Medical management versus intravenous thrombolysis for patients with minor non-disabling acute ischemic stroke: A systematic review and meta-analysis
DOI:
https://doi.org/10.54029/2024rkhKeywords:
non-disabling, acute ischemic stroke, meta-analysisAbstract
Background: The efficacy and safety of thrombolysis therapy in patients with mild stroke, especially acute non-disabling stroke is controversial. We intend to conduct this systematic review and meta- analysis to evaluate the efficacy and safety of thrombolytic therapy compared to medical management in acute non-disabling stroke.

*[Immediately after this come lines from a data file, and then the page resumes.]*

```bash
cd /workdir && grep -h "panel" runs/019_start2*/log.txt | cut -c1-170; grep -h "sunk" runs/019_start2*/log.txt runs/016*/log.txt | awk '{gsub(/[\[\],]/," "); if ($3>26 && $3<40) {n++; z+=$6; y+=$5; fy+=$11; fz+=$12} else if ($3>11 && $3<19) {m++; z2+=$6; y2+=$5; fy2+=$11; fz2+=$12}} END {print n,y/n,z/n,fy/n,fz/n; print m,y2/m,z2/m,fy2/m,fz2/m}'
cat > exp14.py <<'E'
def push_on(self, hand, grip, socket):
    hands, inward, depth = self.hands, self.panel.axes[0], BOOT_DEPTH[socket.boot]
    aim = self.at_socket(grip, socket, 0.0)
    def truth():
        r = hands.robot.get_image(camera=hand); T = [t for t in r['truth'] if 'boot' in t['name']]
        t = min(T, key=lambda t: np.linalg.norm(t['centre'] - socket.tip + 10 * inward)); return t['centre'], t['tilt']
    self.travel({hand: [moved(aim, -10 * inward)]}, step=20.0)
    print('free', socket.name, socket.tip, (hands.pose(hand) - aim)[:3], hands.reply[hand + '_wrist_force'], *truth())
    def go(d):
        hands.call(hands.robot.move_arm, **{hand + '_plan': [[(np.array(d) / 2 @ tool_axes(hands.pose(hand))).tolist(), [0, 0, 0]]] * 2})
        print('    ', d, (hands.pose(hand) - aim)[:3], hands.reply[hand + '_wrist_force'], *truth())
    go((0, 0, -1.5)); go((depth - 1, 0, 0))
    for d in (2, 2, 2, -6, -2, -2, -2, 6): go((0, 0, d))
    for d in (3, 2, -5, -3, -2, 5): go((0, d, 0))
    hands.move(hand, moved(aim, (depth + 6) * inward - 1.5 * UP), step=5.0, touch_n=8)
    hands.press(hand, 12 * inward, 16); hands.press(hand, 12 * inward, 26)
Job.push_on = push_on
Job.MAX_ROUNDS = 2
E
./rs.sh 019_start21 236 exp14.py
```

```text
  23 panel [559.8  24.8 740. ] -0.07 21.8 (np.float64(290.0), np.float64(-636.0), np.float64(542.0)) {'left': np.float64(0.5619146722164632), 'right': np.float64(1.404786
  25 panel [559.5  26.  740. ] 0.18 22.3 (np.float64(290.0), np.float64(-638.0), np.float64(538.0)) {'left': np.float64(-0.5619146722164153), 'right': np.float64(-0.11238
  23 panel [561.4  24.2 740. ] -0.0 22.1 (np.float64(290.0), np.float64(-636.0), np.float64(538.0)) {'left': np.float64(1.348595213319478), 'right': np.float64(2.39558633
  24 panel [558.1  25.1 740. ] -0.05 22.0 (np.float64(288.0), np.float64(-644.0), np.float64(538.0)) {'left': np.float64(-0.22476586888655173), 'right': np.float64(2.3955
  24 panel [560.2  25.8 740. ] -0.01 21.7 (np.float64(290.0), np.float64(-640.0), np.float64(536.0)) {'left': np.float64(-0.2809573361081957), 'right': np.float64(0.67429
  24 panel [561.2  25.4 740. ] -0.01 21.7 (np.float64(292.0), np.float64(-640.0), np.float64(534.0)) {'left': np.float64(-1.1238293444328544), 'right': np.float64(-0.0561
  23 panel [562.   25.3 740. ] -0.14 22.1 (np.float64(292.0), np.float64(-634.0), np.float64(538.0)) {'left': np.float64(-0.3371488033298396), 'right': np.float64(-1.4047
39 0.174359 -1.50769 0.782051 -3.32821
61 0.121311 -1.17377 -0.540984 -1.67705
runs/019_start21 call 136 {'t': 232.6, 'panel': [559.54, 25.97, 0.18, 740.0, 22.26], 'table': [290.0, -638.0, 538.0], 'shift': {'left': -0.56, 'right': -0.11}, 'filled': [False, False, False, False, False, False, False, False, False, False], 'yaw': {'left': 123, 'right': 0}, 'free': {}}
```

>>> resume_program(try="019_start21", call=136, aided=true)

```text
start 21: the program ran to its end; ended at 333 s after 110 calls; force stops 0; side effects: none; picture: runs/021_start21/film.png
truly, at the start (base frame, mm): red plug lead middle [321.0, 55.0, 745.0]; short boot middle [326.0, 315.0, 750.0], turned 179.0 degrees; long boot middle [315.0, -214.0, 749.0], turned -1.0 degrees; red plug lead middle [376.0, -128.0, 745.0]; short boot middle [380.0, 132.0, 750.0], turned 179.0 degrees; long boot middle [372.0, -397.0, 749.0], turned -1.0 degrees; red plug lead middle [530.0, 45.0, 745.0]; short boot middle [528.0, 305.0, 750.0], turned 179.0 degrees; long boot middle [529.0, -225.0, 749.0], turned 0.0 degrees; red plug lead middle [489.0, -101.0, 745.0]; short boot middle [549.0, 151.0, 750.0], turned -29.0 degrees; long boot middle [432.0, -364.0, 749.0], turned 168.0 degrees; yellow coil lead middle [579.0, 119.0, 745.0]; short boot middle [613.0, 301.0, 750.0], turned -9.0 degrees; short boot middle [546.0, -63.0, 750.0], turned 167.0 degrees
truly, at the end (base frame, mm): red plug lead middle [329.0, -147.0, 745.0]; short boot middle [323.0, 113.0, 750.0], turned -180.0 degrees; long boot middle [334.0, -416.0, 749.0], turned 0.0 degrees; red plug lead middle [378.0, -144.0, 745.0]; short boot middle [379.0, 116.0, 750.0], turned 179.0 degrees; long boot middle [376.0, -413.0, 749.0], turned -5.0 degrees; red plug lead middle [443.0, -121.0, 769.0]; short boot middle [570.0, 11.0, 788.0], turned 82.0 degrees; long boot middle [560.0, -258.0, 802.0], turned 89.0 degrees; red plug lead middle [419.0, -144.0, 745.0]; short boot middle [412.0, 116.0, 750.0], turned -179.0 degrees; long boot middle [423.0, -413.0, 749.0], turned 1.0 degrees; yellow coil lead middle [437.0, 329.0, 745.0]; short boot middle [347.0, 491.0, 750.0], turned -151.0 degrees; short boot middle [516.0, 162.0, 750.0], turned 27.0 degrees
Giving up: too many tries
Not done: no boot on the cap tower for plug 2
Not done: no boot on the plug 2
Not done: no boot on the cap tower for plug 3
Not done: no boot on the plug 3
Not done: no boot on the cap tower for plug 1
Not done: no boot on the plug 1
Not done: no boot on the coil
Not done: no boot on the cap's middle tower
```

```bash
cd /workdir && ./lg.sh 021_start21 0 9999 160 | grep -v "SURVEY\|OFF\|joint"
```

Methods: We searched multiple databases to obtain articles related to medical management and intravenous thrombolysis therapy for minor non-disabling acute ischemic stroke from inception until November 28, 2023, and the search was conducted again on September 1, 2024. The primary outcome was functional independence (modified Rankin scale [mRS] score of 0 to 2) at 90 days. All analyses were performed using the random effect model. The quality of articles was evaluated through the Cochrane risk assessment tool and Newcastle-Ottawa scale.
Results: 2 RCTs and 7 cohort studies met the inclusion criteria. The merge analysis showed that there was no significant difference in improving functional independence (mRS 0-2, RR: 1.01, 95% CI 0.98 - 1.04, P = 0.47) and excellent outcome (mRS 0-1) of patients with minor non-disabling acute ischemic stroke between IVT and medical management. However, IVT would increase the risk of early neurological deterioration (RR: 0.50, 95% CI 0.30 - 0.82, P = 0.007), compared to medical management. Analysis of the cohort studies showed that there was a significant correlation between IVT and sICH (RR: 0.20, 95% CI: 0.06 - 0.68, P=0.01).
Conclusions: For patients with minor non-disabling acute ischemic stroke, medical management will not have a negative impact on functional recovery, and may be a safer alternative.